When We Were Young by Lindsay Emory - 3 stars
Bridesmaid and wedding planner Claire is livid when she finds out that Tom Harrington has been brought in as a last-minute groomsman. She hates him, and he hates her, and she doesn't know how they're going to get through this wedding being civil to each other, given their constant animosity and the unresolved one-night stand from college that still hangs over them. 

Emory did a good job of redeeming Claire, who had been called 'Wedding Planner Barbie' and 'The Meanie' by the two previous heroines. Unfortunately, the hero got no such treatment. Caught up in the fact that Claire doesn't fawn over him, he plays a cruel prank on her, throws her phone into the ocean and just generally acts like a dick. The bride spends the whole story reassuring Claire that Tom is really a nice guy, and she's right: he is a textbook Nice Guy. I'm deducting .5 stars for my issues with Tom, but even I have to admit, the ending still gave me loads of feels. 

The thing I enjoyed most about The Last Plus One can't be put down to any one story, but the way each built on the last, so that aspects of the same event as interpreted in varying ways. The characters in each story see things from a different, completely understandable position. Maggie (Story #1) thinks Claire (Story #3) is trying to prove she's a better friend to the bride and make a move on Cruz. Claire is genuinely perplexed by Maggie's attitude towards her, but in her anxiety over planning the wedding does accidently come across aggressively. Ashton (Story #2) is sour that, despite being the sister of the groom, she's been left out of the wedding party, and transfers her resentment to Claire as the wedding planner.

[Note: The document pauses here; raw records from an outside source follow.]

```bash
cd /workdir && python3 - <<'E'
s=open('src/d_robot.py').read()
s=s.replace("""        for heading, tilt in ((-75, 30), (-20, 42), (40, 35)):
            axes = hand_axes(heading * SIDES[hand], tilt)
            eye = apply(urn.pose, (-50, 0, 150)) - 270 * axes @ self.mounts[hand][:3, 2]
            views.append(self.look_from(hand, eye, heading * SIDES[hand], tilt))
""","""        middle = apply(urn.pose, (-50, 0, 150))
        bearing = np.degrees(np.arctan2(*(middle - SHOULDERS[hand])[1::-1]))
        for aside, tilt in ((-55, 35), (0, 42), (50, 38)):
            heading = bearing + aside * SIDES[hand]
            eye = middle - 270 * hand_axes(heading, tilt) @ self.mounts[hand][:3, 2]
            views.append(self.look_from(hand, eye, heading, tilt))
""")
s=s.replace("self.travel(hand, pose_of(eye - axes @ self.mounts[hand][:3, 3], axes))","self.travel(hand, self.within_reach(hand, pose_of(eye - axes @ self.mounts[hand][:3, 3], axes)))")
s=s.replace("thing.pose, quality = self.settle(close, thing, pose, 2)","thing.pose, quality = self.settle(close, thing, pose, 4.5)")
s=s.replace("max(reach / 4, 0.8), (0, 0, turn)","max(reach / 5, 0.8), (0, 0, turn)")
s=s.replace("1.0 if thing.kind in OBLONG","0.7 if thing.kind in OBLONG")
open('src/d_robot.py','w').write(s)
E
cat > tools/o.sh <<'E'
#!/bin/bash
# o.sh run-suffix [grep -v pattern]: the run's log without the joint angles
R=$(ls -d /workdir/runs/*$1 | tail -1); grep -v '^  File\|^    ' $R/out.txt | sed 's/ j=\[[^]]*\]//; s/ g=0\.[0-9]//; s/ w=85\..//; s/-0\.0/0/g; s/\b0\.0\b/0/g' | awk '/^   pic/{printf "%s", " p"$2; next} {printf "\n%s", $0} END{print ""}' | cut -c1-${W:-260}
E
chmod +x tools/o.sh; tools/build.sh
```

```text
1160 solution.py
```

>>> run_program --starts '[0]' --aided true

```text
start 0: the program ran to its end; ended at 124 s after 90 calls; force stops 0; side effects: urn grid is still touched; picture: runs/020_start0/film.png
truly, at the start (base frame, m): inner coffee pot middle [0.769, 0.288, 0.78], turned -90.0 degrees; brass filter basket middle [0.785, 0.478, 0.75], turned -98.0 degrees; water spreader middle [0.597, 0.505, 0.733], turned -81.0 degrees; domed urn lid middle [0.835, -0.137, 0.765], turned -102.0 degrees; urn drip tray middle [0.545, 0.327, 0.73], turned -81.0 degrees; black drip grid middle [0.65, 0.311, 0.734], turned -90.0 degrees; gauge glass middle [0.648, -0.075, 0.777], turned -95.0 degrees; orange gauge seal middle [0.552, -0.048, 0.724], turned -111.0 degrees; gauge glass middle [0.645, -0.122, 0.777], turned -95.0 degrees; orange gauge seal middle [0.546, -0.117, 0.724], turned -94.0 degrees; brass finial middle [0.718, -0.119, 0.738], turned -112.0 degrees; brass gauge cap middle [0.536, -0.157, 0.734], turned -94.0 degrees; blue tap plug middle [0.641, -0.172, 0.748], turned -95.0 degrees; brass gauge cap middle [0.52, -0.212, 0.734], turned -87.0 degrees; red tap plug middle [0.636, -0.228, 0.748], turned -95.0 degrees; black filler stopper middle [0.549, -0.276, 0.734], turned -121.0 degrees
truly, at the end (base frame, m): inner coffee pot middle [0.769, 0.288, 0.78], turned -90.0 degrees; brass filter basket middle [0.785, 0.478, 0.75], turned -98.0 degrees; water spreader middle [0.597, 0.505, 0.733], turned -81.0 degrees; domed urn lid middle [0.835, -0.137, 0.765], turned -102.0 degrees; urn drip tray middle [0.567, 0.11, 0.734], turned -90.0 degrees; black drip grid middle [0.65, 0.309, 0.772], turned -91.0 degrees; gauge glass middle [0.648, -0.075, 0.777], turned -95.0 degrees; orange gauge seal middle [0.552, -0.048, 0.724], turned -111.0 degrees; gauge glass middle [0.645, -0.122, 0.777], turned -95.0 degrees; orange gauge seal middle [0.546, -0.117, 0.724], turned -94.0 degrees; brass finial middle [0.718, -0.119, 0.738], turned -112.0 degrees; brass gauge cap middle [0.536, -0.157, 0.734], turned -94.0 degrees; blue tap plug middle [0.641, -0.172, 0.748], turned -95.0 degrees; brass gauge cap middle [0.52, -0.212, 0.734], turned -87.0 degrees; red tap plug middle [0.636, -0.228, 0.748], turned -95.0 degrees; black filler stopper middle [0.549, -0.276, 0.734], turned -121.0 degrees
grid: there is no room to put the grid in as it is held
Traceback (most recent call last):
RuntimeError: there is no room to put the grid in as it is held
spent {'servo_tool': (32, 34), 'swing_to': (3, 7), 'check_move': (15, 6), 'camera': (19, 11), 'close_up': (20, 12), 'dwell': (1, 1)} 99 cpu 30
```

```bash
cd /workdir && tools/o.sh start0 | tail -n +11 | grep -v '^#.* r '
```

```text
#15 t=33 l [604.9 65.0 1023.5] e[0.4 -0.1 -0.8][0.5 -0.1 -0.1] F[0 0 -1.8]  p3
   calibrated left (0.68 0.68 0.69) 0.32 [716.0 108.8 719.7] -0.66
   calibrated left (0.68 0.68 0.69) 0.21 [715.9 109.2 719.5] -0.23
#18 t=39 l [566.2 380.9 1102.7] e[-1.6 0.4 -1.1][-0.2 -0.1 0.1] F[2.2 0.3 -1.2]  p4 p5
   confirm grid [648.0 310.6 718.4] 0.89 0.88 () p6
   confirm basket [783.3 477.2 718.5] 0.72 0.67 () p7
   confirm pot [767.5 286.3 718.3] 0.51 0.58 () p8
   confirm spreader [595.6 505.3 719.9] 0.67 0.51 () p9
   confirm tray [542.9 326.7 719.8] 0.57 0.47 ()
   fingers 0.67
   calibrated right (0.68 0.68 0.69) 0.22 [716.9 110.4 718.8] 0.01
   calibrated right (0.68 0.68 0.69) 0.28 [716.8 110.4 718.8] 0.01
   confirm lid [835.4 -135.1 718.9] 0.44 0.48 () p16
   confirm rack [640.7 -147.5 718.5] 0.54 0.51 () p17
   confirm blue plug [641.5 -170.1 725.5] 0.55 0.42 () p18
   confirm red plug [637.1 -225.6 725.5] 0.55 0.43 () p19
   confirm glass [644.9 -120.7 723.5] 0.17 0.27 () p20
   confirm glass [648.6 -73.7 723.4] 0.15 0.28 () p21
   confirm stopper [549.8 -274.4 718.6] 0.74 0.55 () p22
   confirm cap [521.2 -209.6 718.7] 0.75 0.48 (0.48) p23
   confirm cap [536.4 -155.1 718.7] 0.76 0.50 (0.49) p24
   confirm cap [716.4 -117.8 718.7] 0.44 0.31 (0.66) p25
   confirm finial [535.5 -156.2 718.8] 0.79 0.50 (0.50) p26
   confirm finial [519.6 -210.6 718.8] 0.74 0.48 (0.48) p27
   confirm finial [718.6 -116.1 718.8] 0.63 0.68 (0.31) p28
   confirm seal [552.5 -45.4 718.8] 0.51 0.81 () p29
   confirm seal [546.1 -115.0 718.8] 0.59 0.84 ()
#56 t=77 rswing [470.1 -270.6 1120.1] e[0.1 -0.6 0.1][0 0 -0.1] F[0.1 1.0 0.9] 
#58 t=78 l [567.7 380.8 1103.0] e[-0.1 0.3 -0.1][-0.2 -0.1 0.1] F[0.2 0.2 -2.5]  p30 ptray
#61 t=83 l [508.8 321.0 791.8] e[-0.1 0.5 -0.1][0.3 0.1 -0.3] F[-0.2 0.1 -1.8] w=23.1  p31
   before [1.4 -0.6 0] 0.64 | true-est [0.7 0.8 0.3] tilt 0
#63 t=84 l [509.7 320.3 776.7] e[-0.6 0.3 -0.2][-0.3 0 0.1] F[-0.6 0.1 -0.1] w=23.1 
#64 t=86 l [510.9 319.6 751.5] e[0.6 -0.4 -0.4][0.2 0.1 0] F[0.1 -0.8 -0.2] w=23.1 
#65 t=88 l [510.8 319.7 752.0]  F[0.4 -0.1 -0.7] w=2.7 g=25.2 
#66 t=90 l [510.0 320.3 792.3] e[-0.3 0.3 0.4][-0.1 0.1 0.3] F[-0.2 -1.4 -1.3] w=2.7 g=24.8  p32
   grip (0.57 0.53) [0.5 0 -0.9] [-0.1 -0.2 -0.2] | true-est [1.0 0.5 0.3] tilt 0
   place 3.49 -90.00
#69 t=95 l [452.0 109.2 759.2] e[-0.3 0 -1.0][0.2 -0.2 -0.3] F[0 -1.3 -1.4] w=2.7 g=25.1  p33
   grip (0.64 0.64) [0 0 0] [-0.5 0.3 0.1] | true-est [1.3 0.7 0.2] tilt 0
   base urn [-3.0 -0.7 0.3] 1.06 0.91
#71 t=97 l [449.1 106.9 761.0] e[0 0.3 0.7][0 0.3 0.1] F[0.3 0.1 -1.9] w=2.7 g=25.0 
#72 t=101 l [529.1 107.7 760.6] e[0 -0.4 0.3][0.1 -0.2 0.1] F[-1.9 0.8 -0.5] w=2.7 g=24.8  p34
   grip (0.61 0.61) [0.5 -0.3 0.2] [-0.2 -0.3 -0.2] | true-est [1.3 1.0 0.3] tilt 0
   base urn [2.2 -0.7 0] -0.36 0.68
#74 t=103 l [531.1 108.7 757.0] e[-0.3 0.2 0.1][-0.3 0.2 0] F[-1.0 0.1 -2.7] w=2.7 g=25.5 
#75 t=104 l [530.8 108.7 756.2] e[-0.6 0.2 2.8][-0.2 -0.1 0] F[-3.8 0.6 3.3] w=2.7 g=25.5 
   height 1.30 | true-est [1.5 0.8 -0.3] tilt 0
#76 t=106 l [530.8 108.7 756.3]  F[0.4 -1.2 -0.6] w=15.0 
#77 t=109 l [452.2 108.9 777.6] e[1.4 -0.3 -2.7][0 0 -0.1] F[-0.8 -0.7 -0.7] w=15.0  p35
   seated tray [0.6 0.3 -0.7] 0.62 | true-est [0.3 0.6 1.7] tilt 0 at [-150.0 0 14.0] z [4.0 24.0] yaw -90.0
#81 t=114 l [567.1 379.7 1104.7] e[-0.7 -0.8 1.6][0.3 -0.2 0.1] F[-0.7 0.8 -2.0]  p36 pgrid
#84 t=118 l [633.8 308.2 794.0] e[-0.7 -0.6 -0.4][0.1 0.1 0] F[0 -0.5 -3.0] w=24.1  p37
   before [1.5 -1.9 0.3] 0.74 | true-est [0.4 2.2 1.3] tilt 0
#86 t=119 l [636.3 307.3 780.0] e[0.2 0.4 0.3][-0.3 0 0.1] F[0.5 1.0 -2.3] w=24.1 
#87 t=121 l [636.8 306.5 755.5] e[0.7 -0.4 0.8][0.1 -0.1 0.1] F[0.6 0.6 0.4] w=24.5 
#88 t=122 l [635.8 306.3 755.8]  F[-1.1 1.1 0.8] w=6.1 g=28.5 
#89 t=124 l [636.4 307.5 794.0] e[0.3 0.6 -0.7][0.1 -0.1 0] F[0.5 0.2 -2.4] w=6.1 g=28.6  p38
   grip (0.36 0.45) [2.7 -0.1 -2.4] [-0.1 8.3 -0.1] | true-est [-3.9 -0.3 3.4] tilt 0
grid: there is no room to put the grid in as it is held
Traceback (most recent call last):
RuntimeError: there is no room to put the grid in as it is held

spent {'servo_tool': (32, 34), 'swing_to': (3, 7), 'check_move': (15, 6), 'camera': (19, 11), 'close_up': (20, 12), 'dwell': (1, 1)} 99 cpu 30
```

Claire only took on the wedding planning because the Maid of Honor is sullenly useless, and because its something that she's good at, a way to pay back her friend for something that happened in the past. 

I loved the way it tied together as an anthology, and I'm off to find more multiple-POV, same event anthologies, stat!

No comments:

Post a Comment

Related Posts Plugin for WordPress, Blogger...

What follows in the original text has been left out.